Session Limits Feature
Overview
The Session Limits feature in Baasix provides administrators with fine-grained control over user sessions across different device types, roles, and tenants. This feature allows you to:
- Limit the number of concurrent sessions per user per session type (
mobile,web) - Configure different default limits per role, with a project-wide default as the fallback
- Override limits for an individual user
- Configure different limits for different tenants in multi-tenant mode
- Block specific session types entirely by setting limits to
0 - Maintain unlimited default sessions for backward compatibility
Upgrading from mobile_session_limit / web_session_limit / session_limit_roles
These three legacy settings have been removed and replaced by a single session_limits JSON field. A startup
migration (version 0.1.82) converts existing values automatically — see Migration Notes below.

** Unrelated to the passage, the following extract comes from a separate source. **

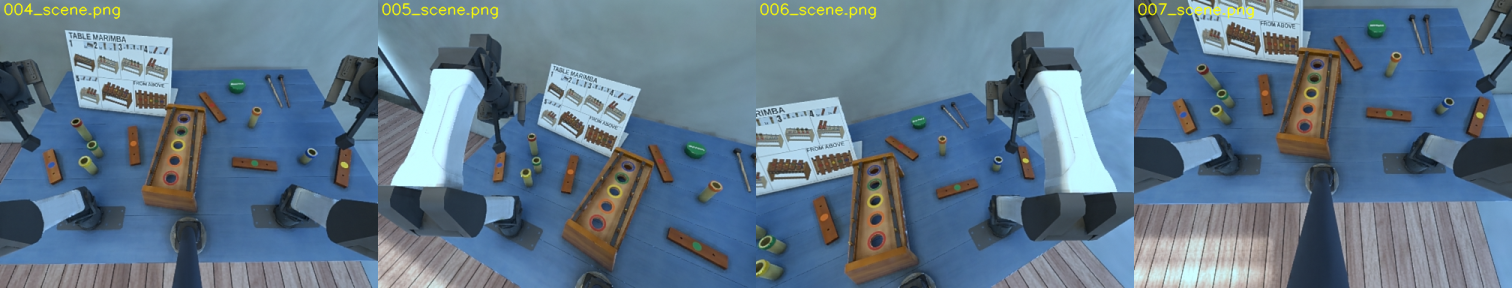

Startup migrations only run when MIGRATIONS_AUTO_RUN=true is set; otherwise run migrations manually. Until the
migration runs, previously configured limits are not enforced.
Key Concepts
Session Types
Baasix supports three session types:
default- Traditional sessions, unlimited by design for backward compatibilitymobile- Sessions from mobile applicationsweb- Sessions from web applications
Session Limit Enforcement
- Session limits are enforced only for
mobileandwebsession types defaultsessions are always allowed regardless of configured limits- Limits are checked during login, registration, magic link authentication, and tenant switching
- When a limit is reached, new logins of that type are blocked with a descriptive error message
Configuration
Session limits are configured through the session_limits JSON field, which can be set at two levels:
- Settings (
baasix_Settings.session_limits) - global or per-tenant defaults, with optional per-role overrides - User record (
baasix_User.session_limits) - an override for a single user
Settings Shape
{
"default": { "web": 2, "mobile": 1 },
"roles": {
"<role-id>": { "web": 5, "mobile": 2 }
}
}default- Applied to any user whose role doesn't have a more specific entryroles- A map of role ID to{ web, mobile }limits. Only roles listed here get a role-specific limit; unlisted roles fall back todefault
Setting Session Limits
Global Settings (Non-Multi-Tenant)
// Set global session limits
await SettingsModel.create({
tenant_Id: null,
project_name: 'My Project',
session_limits: {
default: { web: 3, mobile: 1 }, // Fallback for any role without a specific entry
roles: {
'role-uuid-for-sales': { web: 5, mobile: 2 },
},
},
});Tenant-Specific Settings (Multi-Tenant Mode)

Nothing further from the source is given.